この本はある女子大生によって書かれた就職活動を実録したものす。卒業直前に就職内定を得ていた企業から連絡があり、内定を学生側から辞退するように仕向けられて、その結果、留年と2度目の就職活動をすることを余儀なくされ、最後の役員面接で何度も不合格になりつつも、最後には就職を勝ちとったという内容です。
この本を読むまでは、ニュース等で伝えられている「内定を取り消す企業」はひどい企業だと思っていましたが、本当に酷い企業というのは、「内定を学生側に辞退させるように仕向ける企業」だということが分かりました。
以前、ある企業が内定取消を3月頃に行って、マスコミにたたかれていましたが、その企業はその数ヶ月後に倒産しました。今思うと、その企業のほうが、良心的な(人間的な)対応をしていたと改めて思いました。

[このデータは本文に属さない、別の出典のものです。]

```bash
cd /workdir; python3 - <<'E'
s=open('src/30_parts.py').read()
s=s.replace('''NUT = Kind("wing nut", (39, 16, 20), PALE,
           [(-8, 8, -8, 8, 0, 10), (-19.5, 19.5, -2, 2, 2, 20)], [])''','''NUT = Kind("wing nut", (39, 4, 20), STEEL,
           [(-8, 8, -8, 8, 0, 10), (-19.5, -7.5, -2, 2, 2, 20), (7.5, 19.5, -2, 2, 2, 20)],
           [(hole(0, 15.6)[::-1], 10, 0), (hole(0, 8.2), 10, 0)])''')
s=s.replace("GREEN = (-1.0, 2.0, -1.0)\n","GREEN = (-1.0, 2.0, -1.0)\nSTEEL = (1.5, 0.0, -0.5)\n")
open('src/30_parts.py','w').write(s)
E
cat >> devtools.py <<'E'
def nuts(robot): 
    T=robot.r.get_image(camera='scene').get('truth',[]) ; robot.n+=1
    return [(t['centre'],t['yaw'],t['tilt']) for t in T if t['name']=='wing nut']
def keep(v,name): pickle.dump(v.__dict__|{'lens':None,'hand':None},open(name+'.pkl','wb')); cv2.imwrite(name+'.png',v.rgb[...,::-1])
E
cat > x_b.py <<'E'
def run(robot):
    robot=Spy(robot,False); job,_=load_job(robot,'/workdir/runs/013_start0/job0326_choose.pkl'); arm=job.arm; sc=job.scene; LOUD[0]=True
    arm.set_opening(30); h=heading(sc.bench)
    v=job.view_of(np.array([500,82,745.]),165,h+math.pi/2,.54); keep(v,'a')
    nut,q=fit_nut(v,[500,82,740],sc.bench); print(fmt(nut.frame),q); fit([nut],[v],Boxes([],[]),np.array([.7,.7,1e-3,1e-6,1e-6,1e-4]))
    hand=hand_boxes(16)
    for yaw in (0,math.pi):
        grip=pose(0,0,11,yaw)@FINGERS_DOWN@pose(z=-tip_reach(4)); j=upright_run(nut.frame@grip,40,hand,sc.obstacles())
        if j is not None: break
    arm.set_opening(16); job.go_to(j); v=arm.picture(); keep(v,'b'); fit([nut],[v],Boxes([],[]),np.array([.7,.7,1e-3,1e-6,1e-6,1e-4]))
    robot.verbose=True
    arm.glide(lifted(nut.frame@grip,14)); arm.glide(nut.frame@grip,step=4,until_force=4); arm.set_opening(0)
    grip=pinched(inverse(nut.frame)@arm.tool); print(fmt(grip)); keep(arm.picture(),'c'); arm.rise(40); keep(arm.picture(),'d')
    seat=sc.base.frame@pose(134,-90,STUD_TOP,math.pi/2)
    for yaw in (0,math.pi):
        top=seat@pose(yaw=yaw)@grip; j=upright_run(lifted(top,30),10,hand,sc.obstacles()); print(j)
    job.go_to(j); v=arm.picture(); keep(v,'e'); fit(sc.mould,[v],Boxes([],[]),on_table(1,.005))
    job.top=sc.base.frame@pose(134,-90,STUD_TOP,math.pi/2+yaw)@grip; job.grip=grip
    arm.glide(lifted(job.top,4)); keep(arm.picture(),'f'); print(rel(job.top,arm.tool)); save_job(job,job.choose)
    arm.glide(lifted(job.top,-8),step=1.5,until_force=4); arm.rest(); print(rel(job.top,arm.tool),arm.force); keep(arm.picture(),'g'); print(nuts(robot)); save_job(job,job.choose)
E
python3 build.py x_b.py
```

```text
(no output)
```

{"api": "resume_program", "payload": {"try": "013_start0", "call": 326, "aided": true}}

私が社会人になったのは、20年以上前ですが、その頃は皆が満足するしないかは別にして、内定を貰っていたし、内定を取り消されることは無かったので、このようなニュースを聞いても「ピン」と来ませんでしたが、現在の就職活動は昔と比べて、インターネットが発達したお陰で、ものすごく多くの数の履歴書(エントリーシート)を出して、企業面接を受けなければいけないのですね。
あと10年以内には就職活動をする必要のある娘をもつ親として、心配事がまた増えました。
最後に、この本を書かれた当時大学生の間宮女史ですが、本当に頑張り屋さんで、一つのことをやり抜くエネルギーを持った素晴らしい人だと思います。就職する直前で普通の人はしないであろう経験をしましたが、この経験は今後の社会人生活できっと役に立つだろうと思います。
私も社会人になって成長したと感じられるのは、「当初、自分ではできそうもないと思ったことを、何人かの協力によって成し遂げたとき」であるのは身を持って体験していますので、断言できます。このメッセージを間宮さんに送りたいと思いました。